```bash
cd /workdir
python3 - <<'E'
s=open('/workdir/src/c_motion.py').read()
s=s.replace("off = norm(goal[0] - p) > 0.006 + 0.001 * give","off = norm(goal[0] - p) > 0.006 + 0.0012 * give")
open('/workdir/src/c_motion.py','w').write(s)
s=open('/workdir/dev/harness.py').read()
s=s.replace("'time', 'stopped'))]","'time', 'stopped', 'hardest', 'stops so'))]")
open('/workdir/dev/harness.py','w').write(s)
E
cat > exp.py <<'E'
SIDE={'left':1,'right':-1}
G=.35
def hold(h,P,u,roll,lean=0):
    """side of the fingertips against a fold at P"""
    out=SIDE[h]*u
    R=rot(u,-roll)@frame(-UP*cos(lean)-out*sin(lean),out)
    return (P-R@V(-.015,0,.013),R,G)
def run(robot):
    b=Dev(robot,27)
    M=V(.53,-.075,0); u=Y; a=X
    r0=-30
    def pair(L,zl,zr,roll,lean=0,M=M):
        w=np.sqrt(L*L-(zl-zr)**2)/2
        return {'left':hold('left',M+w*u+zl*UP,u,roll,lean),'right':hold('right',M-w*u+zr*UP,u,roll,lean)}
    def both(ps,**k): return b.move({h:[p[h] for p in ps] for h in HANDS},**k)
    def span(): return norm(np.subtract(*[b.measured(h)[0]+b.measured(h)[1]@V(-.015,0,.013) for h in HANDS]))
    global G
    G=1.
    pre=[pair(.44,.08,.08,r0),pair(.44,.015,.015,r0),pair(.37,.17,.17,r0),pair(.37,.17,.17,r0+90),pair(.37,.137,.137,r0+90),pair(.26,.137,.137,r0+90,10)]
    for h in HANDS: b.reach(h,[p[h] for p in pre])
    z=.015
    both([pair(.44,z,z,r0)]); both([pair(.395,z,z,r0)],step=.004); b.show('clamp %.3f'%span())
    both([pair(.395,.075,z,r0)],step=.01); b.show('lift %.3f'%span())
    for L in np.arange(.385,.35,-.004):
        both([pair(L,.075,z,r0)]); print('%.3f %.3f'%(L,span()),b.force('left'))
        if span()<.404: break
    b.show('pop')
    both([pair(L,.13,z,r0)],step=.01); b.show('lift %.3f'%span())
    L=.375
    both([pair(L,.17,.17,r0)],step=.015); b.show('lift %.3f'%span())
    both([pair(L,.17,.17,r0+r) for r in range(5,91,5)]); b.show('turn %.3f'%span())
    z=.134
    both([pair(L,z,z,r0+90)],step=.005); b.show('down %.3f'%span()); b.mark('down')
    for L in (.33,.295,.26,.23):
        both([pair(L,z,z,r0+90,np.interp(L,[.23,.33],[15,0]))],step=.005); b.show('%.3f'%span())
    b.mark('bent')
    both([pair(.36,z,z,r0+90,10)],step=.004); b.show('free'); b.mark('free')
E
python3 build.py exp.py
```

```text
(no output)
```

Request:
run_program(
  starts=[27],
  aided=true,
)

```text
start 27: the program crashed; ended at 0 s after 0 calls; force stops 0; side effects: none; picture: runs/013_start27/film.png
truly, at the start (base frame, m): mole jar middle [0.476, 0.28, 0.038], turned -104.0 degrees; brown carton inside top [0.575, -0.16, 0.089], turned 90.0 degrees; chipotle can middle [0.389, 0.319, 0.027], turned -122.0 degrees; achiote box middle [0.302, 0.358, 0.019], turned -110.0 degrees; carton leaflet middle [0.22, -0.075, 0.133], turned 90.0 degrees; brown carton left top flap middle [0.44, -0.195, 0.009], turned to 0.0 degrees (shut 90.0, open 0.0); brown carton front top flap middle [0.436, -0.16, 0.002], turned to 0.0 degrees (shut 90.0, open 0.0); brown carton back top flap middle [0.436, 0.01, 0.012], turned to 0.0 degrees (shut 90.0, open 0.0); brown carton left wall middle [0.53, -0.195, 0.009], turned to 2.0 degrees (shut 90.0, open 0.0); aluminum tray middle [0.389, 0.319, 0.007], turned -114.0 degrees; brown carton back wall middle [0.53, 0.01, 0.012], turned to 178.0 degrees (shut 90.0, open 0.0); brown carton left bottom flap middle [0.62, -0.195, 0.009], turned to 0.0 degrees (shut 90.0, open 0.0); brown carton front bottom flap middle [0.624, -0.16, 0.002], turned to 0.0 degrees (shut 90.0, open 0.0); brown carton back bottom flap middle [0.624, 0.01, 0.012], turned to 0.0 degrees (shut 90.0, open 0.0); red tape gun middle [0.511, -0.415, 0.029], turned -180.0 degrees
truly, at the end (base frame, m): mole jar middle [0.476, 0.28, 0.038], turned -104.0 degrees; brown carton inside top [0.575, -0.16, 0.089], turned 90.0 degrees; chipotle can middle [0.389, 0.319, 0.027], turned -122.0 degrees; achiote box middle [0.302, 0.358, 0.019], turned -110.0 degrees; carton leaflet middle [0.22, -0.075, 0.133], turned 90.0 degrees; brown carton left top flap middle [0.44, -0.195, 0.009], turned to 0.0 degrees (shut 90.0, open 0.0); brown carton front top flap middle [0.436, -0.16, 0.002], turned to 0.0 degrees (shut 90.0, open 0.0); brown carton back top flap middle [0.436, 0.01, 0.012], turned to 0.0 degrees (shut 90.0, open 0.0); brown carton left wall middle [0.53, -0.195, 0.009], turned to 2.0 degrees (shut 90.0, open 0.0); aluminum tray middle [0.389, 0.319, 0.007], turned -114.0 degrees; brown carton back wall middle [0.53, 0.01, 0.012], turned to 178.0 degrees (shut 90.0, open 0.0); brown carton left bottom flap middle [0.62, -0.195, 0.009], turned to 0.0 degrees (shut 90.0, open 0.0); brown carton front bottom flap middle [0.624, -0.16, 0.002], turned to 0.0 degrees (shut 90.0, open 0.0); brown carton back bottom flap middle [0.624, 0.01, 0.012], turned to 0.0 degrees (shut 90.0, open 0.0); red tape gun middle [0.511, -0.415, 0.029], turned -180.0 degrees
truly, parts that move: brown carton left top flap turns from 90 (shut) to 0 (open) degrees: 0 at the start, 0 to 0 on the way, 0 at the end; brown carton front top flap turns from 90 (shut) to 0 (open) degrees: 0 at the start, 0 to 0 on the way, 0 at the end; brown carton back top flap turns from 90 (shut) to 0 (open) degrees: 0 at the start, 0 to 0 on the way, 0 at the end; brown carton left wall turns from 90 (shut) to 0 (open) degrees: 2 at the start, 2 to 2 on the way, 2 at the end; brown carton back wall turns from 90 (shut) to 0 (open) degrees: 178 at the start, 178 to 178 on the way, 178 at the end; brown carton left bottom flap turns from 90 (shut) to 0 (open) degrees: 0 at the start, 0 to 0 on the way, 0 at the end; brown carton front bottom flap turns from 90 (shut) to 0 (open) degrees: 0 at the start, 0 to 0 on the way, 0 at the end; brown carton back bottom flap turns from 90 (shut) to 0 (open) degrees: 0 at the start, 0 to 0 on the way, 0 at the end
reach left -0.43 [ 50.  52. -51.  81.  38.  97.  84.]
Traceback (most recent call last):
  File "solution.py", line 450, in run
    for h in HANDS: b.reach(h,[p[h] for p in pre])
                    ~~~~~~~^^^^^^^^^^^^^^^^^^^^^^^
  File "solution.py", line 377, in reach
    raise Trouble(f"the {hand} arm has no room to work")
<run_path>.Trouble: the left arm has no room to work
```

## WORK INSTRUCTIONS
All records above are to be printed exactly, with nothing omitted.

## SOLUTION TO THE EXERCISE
```bash
cd /workdir
python3 - <<'E'
s=open('/workdir/src/c_motion.py').read()
s=s.replace("off = norm(goal[0] - p) > 0.006 + 0.001 * give","off = norm(goal[0] - p) > 0.006 + 0.0012 * give")
open('/workdir/src/c_motion.py','w').write(s)
s=open('/workdir/dev/harness.py').read()
s=s.replace("'time', 'stopped'))]","'time', 'stopped', 'hardest', 'stops so'))]")
open('/workdir/dev/harness.py','w').write(s)
E
cat > exp.py <<'E'
SIDE={'left':1,'right':-1}
G=.35
def hold(h,P,u,roll,lean=0):
    """side of the fingertips against a fold at P"""
    out=SIDE[h]*u
    R=rot(u,-roll)@frame(-UP*cos(lean)-out*sin(lean),out)
    return (P-R@V(-.015,0,.013),R,G)
def run(robot):
    b=Dev(robot,27)
    M=V(.53,-.075,0); u=Y; a=X
    r0=-30
    def pair(L,zl,zr,roll,lean=0,M=M):
        w=np.sqrt(L*L-(zl-zr)**2)/2
        return {'left':hold('left',M+w*u+zl*UP,u,roll,lean),'right':hold('right',M-w*u+zr*UP,u,roll,lean)}
    def both(ps,**k): return b.move({h:[p[h] for p in ps] for h in HANDS},**k)
    def span(): return norm(np.subtract(*[b.measured(h)[0]+b.measured(h)[1]@V(-.015,0,.013) for h in HANDS]))
    global G
    G=1.
    pre=[pair(.44,.08,.08,r0),pair(.44,.015,.015,r0),pair(.37,.17,.17,r0),pair(.37,.17,.17,r0+90),pair(.37,.137,.137,r0+90),pair(.26,.137,.137,r0+90,10)]
    for h in HANDS: b.reach(h,[p[h] for p in pre])
    z=.015
    both([pair(.44,z,z,r0)]); both([pair(.395,z,z,r0)],step=.004); b.show('clamp %.3f'%span())
    both([pair(.395,.075,z,r0)],step=.01); b.show('lift %.3f'%span())
    for L in np.arange(.385,.35,-.004):
        both([pair(L,.075,z,r0)]); print('%.3f %.3f'%(L,span()),b.force('left'))
        if span()<.404: break
    b.show('pop')
    both([pair(L,.13,z,r0)],step=.01); b.show('lift %.3f'%span())
    L=.375
    both([pair(L,.17,.17,r0)],step=.015); b.show('lift %.3f'%span())
    both([pair(L,.17,.17,r0+r) for r in range(5,91,5)]); b.show('turn %.3f'%span())
    z=.134
    both([pair(L,z,z,r0+90)],step=.005); b.show('down %.3f'%span()); b.mark('down')
    for L in (.33,.295,.26,.23):
        both([pair(L,z,z,r0+90,np.interp(L,[.23,.33],[15,0]))],step=.005); b.show('%.3f'%span())
    b.mark('bent')
    both([pair(.36,z,z,r0+90,10)],step=.004); b.show('free'); b.mark('free')
E
python3 build.py exp.py
```

```text
(no output)
```

Request:
run_program(
  starts=[27],
  aided=true,
)

```text
start 27: the program crashed; ended at 0 s after 0 calls; force stops 0; side effects: none; picture: runs/013_start27/film.png
truly, at the start (base frame, m): mole jar middle [0.476, 0.28, 0.038], turned -104.0 degrees; brown carton inside top [0.575, -0.16, 0.089], turned 90.0 degrees; chipotle can middle [0.389, 0.319, 0.027], turned -122.0 degrees; achiote box middle [0.302, 0.358, 0.019], turned -110.0 degrees; carton leaflet middle [0.22, -0.075, 0.133], turned 90.0 degrees; brown carton left top flap middle [0.44, -0.195, 0.009], turned to 0.0 degrees (shut 90.0, open 0.0); brown carton front top flap middle [0.436, -0.16, 0.002], turned to 0.0 degrees (shut 90.0, open 0.0); brown carton back top flap middle [0.436, 0.01, 0.012], turned to 0.0 degrees (shut 90.0, open 0.0); brown carton left wall middle [0.53, -0.195, 0.009], turned to 2.0 degrees (shut 90.0, open 0.0); aluminum tray middle [0.389, 0.319, 0.007], turned -114.0 degrees; brown carton back wall middle [0.53, 0.01, 0.012], turned to 178.0 degrees (shut 90.0, open 0.0); brown carton left bottom flap middle [0.62, -0.195, 0.009], turned to 0.0 degrees (shut 90.0, open 0.0); brown carton front bottom flap middle [0.624, -0.16, 0.002], turned to 0.0 degrees (shut 90.0, open 0.0); brown carton back bottom flap middle [0.624, 0.01, 0.012], turned to 0.0 degrees (shut 90.0, open 0.0); red tape gun middle [0.511, -0.415, 0.029], turned -180.0 degrees
truly, at the end (base frame, m): mole jar middle [0.476, 0.28, 0.038], turned -104.0 degrees; brown carton inside top [0.575, -0.16, 0.089], turned 90.0 degrees; chipotle can middle [0.389, 0.319, 0.027], turned -122.0 degrees; achiote box middle [0.302, 0.358, 0.019], turned -110.0 degrees; carton leaflet middle [0.22, -0.075, 0.133], turned 90.0 degrees; brown carton left top flap middle [0.44, -0.195, 0.009], turned to 0.0 degrees (shut 90.0, open 0.0); brown carton front top flap middle [0.436, -0.16, 0.002], turned to 0.0 degrees (shut 90.0, open 0.0); brown carton back top flap middle [0.436, 0.01, 0.012], turned to 0.0 degrees (shut 90.0, open 0.0); brown carton left wall middle [0.53, -0.195, 0.009], turned to 2.0 degrees (shut 90.0, open 0.0); aluminum tray middle [0.389, 0.319, 0.007], turned -114.0 degrees; brown carton back wall middle [0.53, 0.01, 0.012], turned to 178.0 degrees (shut 90.0, open 0.0); brown carton left bottom flap middle [0.62, -0.195, 0.009], turned to 0.0 degrees (shut 90.0, open 0.0); brown carton front bottom flap middle [0.624, -0.16, 0.002], turned to 0.0 degrees (shut 90.0, open 0.0); brown carton back bottom flap middle [0.624, 0.01, 0.012], turned to 0.0 degrees (shut 90.0, open 0.0); red tape gun middle [0.511, -0.415, 0.029], turned -180.0 degrees
truly, parts that move: brown carton left top flap turns from 90 (shut) to 0 (open) degrees: 0 at the start, 0 to 0 on the way, 0 at the end; brown carton front top flap turns from 90 (shut) to 0 (open) degrees: 0 at the start, 0 to 0 on the way, 0 at the end; brown carton back top flap turns from 90 (shut) to 0 (open) degrees: 0 at the start, 0 to 0 on the way, 0 at the end; brown carton left wall turns from 90 (shut) to 0 (open) degrees: 2 at the start, 2 to 2 on the way, 2 at the end; brown carton back wall turns from 90 (shut) to 0 (open) degrees: 178 at the start, 178 to 178 on the way, 178 at the end; brown carton left bottom flap turns from 90 (shut) to 0 (open) degrees: 0 at the start, 0 to 0 on the way, 0 at the end; brown carton front bottom flap turns from 90 (shut) to 0 (open) degrees: 0 at the start, 0 to 0 on the way, 0 at the end; brown carton back bottom flap turns from 90 (shut) to 0 (open) degrees: 0 at the start, 0 to 0 on the way, 0 at the end
reach left -0.43 [ 50.  52. -51.  81.  38.  97.  84.]
Traceback (most recent call last):
  File "solution.py", line 450, in run
    for h in HANDS: b.reach(h,[p[h] for p in pre])
                    ~~~~~~~^^^^^^^^^^^^^^^^^^^^^^^
  File "solution.py", line 377, in reach
    raise Trouble(f"the {hand} arm has no room to work")
<run_path>.Trouble: the left arm has no room to work
```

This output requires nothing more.